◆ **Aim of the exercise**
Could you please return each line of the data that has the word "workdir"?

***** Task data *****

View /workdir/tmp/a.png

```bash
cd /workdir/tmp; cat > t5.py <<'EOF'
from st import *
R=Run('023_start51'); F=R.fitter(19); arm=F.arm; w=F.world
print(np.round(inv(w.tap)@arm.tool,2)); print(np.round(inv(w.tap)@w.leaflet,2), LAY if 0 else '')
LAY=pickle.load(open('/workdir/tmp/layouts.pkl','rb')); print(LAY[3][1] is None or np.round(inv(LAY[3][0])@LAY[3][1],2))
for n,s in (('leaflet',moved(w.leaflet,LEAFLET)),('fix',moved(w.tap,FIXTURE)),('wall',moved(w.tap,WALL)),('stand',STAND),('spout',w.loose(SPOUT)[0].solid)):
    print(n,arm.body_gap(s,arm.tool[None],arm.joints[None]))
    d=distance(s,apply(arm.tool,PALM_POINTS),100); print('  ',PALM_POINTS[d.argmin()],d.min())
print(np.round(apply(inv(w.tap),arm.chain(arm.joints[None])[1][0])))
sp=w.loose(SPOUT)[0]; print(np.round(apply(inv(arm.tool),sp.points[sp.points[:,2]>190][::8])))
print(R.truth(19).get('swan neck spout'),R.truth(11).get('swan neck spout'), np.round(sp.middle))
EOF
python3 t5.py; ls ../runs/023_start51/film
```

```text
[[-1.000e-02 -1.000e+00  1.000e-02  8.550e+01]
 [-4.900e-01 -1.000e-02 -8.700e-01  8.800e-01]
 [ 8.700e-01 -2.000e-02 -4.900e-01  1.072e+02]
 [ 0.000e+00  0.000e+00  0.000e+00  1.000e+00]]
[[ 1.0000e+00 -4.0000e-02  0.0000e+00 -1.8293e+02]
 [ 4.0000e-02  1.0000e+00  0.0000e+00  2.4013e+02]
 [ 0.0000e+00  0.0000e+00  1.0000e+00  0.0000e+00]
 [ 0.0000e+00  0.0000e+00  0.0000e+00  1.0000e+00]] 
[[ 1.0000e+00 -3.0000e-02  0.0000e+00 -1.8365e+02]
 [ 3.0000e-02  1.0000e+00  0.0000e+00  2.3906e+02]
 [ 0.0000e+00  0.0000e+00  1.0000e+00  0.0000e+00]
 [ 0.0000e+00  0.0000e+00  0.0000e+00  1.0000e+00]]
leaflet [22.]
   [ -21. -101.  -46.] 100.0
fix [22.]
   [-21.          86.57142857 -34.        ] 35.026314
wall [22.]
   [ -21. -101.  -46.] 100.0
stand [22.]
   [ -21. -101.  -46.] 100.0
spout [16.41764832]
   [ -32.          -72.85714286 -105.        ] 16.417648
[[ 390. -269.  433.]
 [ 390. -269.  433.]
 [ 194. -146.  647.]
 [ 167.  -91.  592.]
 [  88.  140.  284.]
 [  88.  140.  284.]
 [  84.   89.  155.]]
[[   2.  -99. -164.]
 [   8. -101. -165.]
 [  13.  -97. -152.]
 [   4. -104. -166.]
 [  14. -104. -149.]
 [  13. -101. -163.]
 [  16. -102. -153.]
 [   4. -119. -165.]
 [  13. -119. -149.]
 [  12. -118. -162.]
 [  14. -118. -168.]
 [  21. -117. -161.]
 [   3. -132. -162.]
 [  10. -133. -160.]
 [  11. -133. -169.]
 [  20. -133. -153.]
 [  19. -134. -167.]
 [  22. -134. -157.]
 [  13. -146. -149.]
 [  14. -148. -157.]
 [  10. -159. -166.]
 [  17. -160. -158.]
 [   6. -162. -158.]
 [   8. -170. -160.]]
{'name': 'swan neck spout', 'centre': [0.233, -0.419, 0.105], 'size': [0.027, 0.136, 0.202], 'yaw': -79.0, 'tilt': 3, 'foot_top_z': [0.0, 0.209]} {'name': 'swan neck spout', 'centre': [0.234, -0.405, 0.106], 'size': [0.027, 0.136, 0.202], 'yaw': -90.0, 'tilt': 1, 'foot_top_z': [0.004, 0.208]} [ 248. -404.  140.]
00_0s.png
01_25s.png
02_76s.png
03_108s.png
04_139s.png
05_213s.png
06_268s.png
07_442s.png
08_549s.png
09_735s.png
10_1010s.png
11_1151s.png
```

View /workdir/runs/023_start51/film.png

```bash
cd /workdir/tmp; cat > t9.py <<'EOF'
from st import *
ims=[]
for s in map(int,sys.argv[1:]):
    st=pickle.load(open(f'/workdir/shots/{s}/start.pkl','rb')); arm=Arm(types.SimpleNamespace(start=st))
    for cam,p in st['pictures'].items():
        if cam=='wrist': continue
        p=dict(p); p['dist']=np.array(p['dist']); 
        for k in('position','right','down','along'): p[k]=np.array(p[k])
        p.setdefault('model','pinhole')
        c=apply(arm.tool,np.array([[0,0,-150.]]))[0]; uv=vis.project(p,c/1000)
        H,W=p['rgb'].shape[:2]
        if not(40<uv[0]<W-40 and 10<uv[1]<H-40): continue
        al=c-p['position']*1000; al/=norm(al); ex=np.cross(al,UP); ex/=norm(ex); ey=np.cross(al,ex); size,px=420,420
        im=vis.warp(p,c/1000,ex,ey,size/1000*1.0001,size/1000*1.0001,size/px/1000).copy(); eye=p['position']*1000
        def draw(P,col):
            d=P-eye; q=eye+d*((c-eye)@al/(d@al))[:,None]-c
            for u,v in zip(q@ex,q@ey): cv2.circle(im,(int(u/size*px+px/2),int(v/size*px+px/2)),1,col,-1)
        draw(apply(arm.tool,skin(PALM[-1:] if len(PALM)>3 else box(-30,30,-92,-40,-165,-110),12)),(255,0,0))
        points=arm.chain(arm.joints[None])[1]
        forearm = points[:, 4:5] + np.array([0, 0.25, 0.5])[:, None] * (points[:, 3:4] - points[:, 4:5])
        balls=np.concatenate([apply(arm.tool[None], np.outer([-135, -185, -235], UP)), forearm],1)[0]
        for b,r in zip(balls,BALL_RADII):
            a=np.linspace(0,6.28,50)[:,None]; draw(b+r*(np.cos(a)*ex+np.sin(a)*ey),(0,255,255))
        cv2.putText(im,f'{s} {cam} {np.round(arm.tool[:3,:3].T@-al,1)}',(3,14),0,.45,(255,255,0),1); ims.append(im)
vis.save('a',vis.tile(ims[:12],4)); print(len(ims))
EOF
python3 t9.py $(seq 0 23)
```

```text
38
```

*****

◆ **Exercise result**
View /workdir/tmp/a.png
cd /workdir/tmp; cat > t5.py <<'EOF'
LAY=pickle.load(open('/workdir/tmp/layouts.pkl','rb')); print(LAY[3][1] is None or np.round(inv(LAY[3][0])@LAY[3][1],2))
View /workdir/runs/023_start51/film.png
cd /workdir/tmp; cat > t9.py <<'EOF'
    st=pickle.load(open(f'/workdir/shots/{s}/start.pkl','rb')); arm=Arm(types.SimpleNamespace(start=st))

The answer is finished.